Others took issue with the reports use of placeholder numbers instead of specific figures in assessments, along with math errors.

Group representatives, including those with Washington Physicians for Social Responsibility, hit on the same theme: Do a new study using newer science, a shorter time frame and correct numbers.

Those speaking in support of the report saw using LNG for fuel as an improvement from the current marine vessel bunker fuel and the city’s environmental past.

Jenn Adrian said she was a fifth-generation Tacoman who grew up when the Asarco copper smelter was operating.

“I know all too well what it’s like to live in a dirty, polluted city, and it’s exactly why I support the LNG plant,” said Adrian, vice president of communications for the Economic Development Board for Tacoma-Pierce County. “LNG is a way forward, a way to move beyond the dirty industrial past.”

Meredith Neal, who leads the Manufacturing Industrial Council for the South Sound, was at the afternoon LNG hearing and later at the City Council session.

“Is there a way to reach consensus? I’m not sure ... at the root people don’t agree what the facts are,” she told The News Tribune outside the LNG hearing.

“There’s a lot of emotion around this,” she said. “With the Tideflats overall I think we can (reach consensus), but with the LNG facility I’m not sure we’ll be able to ever reach a consensus, and I suspect as we move forward people will continue to be unhappy about it.”

“I support the LNG facility because of my family, because of my children. I want a cleaner future for my children and I do think shifting to newer technologies is part of the way we’re going to get there.”

Many speakers referenced their families’ futures amid the use of fossil fuel and the latest report by the United Nation’s Intergovernmental Panel on Climate Change on how little time is left to avoid a climate tipping point.

That could be as as soon as 12 years by IPCC’s estimate.

Others asked what the world would be like for their grandchildren in 12 years if the IPCC’s predictions come to pass with continued fossil fuel investment and development.

Tuesday’s comments were consistent with those on social media “in terms of challenging the conventional wisdom of the science and parameters used to measure major greenhouse gases,” David Mills, senior vice president of Policy and Energy Supply for PSE, told The News Tribune on Tuesday.

As for the criticism of how the report assesses the effects of greenhouse gases, “We’ve always supported — and both the initial EIS and the supplemental (SEIS) also support — these traditional measures like 100-year global warming potential,” Mills said.

“We do believe an industry standard methodology needs to be used, that’s something we’ve been consistent on, and today that methodology is 100-year (GWP).”

He also reiterated that the company will be able to document that getting natural gas only from British Columbia would provide lower greenhouse gas emissions. That was a key requirement in the report.

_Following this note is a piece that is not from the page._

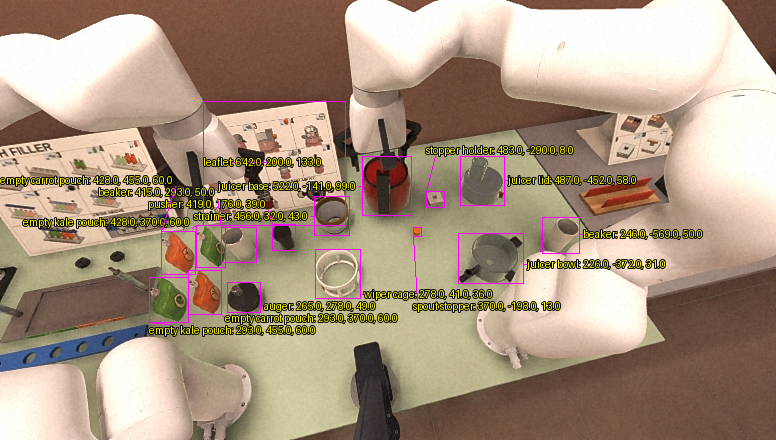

“That won’t be an issue,” he said.

Opponents at the hearing also questioned the accuracy of the emissions reporting figures supporting that requirement.

Beyond the details of the report, many commenters said the Puyallup Tribe of Indians wasn’t included enough in the process leading to the LNG plant.

Tribal council member Annette Bryan, in prepared remarks made at the hearing, supported those disputing the report’s findings.

“The current science on LNG is not reflected in this study,” she said. “... This PSCAA study is nothing more than a false promise to the Puyallup Tribe of Indians and the citizens of Tacoma. It must be rejected and at minimum redone.”

The Puget Sound Clean Air Agency and its consultant, Ecology and Environment Inc., will decide whether to make significant revisions to the science or data in the report, said PSE’s Mills. “That in their court.”

The agency is expected to release a final environmental impact statement in February before considering an air permit for the LNG plant.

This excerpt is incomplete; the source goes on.